As for the deal with Crystal River Meats, Theresa said, it gives them a new foothold in the Roaring Fork Valley and a new line of products to offer their customers.
“We were looking to increase our presence in Carbondale,” Theresa explained, “and … to have local, grass-fed meats in our farm store.” The Carbondale market, planned for Saturdays, will open in the summer.
Plus, they are changing the way they provide fresh in-season produce to their CSA members.
Rather than the traditional routine of boxing up food for members, she said, “we’re opening it up to be a free-choice vegetable share.”
Members will still pay up-front at the beginning of the summer for their share, but the produce for that share can be either picked up at the store, which is open seven days a week, or at any of the markets where Osage has a booth.
Members get special discounts at the point of sale, which can be rolled to the next week or used later.
“We’re trying to just give people a much more flexible schedule,” Theresa said.
About the CSA phenomenon, Theresa said, “It’s fantastic. I think people are become more and more interested in locally-grown foods, and more and more interested in nutrient-dense foods.”
The Peach Valley CSA, 3464 Peach Valley Rd. near Silt, first began operations in the early 1990s, selling “vegetable shares” to customers throughout the three-county region of the Colorado and Roaring Fork river valleys.
At first it was strictly a summer-growing season operation, said owner and operator Ken Kuhns.
“We’re going year-round now,” he said.
The CSA offers its members vegetable and fruit shares in two differently-sized parcels during the summer months. It also offers “spring shares” of early produce and “winter shares” of crops that can be stored long enough to be available during the winter months, Kuhns said.
He said his membership numbers shrink by about half during the winter and spring seasons, from the typical 80-100 in the summer to around 40 in the winter, but “a fair amount of our members stay with us throughout the year.”
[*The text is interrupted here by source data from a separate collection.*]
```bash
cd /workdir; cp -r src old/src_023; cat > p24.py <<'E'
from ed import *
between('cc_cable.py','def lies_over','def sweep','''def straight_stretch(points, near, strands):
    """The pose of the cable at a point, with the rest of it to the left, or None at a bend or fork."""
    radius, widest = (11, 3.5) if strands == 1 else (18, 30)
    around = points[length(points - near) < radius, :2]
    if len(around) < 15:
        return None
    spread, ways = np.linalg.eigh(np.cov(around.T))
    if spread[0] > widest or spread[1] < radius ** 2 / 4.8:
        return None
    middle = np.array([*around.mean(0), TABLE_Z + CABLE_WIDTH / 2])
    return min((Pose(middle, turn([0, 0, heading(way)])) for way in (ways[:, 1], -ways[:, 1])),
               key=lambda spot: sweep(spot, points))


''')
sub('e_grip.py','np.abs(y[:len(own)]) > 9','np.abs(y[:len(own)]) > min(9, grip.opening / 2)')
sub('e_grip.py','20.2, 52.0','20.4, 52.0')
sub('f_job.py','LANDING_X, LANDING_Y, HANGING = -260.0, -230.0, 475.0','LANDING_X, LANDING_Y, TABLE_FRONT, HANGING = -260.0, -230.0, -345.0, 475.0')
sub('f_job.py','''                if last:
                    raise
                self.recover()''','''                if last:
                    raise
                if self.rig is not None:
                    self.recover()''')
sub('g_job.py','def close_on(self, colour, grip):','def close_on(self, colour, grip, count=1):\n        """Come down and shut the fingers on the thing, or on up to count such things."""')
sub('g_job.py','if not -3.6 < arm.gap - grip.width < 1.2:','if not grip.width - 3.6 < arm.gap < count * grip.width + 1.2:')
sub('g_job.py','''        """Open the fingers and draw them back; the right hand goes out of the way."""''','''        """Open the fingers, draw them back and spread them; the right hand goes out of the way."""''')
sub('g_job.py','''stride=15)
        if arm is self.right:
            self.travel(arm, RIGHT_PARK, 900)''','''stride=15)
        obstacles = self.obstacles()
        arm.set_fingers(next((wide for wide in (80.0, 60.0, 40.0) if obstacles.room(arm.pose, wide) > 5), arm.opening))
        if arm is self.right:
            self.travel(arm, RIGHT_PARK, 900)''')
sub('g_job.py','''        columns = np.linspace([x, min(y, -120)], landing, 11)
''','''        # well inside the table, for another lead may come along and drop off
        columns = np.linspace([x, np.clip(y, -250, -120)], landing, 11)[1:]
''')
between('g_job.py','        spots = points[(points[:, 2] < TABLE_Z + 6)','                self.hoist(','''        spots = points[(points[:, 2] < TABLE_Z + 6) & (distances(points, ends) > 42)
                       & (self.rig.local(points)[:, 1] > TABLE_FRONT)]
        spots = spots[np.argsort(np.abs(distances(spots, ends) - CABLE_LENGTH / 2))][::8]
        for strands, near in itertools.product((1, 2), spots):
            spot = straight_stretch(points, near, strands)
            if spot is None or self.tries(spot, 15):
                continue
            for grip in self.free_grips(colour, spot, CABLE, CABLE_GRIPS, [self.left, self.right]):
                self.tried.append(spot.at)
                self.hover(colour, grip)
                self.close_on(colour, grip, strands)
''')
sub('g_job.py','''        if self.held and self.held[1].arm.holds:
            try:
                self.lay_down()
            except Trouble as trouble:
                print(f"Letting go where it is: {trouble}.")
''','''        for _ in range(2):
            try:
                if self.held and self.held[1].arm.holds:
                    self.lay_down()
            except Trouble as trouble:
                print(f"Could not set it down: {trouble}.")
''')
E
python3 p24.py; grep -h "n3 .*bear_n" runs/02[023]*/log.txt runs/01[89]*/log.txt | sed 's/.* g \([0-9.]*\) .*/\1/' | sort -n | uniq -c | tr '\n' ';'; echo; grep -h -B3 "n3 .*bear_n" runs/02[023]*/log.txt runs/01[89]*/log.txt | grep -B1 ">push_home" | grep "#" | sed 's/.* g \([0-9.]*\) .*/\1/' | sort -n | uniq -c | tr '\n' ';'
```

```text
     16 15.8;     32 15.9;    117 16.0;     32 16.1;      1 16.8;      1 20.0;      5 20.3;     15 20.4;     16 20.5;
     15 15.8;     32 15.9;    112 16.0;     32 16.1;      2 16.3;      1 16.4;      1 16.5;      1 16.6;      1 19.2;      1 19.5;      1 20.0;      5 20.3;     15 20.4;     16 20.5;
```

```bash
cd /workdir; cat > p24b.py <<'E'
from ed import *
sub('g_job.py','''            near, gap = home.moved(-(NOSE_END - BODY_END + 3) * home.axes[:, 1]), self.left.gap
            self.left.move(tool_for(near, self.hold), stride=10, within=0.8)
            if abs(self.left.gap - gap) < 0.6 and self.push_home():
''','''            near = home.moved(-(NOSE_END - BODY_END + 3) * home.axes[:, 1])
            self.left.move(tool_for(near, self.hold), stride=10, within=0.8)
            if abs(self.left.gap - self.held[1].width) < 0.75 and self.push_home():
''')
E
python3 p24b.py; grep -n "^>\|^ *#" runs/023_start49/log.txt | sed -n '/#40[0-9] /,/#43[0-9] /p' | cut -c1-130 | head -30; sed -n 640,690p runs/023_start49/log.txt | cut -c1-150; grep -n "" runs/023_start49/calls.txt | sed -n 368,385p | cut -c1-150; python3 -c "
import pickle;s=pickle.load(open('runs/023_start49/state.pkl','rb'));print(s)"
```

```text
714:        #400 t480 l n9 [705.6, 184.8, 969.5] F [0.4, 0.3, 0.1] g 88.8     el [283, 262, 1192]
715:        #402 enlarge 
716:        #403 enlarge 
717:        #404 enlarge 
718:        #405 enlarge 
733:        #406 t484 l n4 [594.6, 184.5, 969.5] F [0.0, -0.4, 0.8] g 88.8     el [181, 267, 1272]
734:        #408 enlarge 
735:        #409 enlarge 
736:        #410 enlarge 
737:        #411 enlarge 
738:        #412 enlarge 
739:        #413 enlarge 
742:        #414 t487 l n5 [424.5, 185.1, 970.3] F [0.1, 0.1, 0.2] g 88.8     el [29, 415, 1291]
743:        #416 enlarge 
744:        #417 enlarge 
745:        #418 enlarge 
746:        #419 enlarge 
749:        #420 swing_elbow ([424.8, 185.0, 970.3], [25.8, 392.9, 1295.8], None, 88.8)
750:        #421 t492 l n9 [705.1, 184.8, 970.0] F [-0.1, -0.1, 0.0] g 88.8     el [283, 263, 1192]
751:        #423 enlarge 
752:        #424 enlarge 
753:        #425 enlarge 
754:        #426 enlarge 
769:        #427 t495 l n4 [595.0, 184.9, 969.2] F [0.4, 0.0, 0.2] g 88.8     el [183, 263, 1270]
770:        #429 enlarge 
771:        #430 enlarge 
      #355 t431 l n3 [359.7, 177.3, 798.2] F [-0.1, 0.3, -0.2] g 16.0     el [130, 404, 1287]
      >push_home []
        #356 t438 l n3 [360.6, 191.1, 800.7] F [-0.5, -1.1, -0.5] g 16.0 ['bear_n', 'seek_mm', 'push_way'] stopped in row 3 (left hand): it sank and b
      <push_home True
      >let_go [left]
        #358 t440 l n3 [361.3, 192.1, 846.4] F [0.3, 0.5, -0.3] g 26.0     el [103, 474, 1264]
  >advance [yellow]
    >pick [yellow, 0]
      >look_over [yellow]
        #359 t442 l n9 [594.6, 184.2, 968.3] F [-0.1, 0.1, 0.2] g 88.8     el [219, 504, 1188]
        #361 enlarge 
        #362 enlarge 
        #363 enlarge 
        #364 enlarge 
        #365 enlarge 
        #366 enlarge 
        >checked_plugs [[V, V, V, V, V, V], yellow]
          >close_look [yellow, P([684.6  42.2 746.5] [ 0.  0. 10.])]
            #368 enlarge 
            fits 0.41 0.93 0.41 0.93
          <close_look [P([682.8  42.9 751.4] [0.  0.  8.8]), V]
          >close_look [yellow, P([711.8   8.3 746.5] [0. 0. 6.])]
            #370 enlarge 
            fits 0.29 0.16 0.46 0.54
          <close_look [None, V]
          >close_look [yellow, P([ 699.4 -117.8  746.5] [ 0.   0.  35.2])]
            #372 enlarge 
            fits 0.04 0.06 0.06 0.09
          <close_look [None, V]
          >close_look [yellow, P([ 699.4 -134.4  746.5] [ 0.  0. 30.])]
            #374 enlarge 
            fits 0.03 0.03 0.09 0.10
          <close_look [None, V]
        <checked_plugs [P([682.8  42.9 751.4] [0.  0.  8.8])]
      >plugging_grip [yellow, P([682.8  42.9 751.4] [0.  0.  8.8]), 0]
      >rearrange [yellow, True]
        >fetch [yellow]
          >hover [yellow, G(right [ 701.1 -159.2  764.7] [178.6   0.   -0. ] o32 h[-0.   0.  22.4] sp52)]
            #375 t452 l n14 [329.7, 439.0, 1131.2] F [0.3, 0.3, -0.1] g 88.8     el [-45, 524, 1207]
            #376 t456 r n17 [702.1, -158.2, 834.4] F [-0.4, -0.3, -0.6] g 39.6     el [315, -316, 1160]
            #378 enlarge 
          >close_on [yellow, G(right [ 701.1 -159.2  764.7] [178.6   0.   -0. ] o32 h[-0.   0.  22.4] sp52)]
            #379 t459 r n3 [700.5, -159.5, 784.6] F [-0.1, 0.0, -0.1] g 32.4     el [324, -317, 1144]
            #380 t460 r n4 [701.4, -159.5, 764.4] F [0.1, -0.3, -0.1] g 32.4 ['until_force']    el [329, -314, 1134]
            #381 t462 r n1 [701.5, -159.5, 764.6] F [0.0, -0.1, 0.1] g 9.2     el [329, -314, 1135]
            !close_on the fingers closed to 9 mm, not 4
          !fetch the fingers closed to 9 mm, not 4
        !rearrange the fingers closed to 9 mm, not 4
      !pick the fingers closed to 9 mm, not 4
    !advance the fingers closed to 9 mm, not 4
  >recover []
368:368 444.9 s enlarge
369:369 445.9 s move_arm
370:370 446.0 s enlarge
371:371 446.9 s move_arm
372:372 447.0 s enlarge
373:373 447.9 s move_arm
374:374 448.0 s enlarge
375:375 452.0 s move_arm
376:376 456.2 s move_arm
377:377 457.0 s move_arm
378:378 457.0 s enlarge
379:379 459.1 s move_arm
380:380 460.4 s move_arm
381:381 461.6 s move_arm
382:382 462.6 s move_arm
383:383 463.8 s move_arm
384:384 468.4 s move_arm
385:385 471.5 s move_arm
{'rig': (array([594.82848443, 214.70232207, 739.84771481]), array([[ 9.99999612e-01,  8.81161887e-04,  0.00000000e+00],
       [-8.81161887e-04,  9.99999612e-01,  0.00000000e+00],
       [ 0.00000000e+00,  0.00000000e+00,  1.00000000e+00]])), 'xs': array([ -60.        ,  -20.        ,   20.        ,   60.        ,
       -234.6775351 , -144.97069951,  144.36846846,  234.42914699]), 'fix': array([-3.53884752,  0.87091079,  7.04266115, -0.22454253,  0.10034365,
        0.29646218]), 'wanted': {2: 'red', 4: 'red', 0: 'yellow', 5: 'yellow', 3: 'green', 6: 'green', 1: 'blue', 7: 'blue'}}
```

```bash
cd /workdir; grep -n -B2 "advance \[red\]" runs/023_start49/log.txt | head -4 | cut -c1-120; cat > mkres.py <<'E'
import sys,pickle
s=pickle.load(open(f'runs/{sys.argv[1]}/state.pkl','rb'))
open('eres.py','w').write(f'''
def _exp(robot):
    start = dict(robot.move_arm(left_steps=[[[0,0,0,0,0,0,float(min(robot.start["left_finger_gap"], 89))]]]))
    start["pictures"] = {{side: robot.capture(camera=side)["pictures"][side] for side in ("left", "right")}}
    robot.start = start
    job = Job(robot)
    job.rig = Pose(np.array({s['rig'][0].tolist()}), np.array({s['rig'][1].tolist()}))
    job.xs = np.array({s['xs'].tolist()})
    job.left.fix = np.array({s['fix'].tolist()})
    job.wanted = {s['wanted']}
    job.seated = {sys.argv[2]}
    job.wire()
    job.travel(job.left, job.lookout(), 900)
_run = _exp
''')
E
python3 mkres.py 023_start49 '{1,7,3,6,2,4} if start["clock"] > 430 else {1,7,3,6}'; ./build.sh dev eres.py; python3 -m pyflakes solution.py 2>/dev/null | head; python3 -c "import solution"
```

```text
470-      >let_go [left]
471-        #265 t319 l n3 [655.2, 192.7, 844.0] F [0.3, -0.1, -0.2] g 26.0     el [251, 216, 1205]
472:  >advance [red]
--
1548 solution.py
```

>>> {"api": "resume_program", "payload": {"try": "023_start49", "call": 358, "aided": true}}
“We’re certainly small scale,” he conceded, explaining that “the size of our operation keeps my wife and me busy full time.”
His crops are grown on a total of 10 acres, he said – five in vegetables and other row crops, and five in orchards. He employs two full-time apprentices in the summer months, who work alongside a dozen or so working CSA members who help pick the crops.
The small size and the intimate nature of having members come out and help with the harvesting and other chores is at the core of Kuhns’ agricultural philosophy.
“If people want to come out and visit, to us, that’s really the nature of community supported agriculture,” he said.
He sells his produce at the Saturday market in Glenwood Springs, in the Rite Aid parking lot, as he has done since his was the only CSA operating in the area.
“I think one thing we’ve seen,” he said, “is that … a lot of people that buy shares are people that have an interest in agriculture.”
Some of his former CSA members, he said, have gone on to start CSAs of their own, and many have found inspiration to grow their own gardens.
“This is a way that we can grow our own food, or at least be a part of something meaningful,” he concluded. “I think this valley really has some great producers, and production potential.”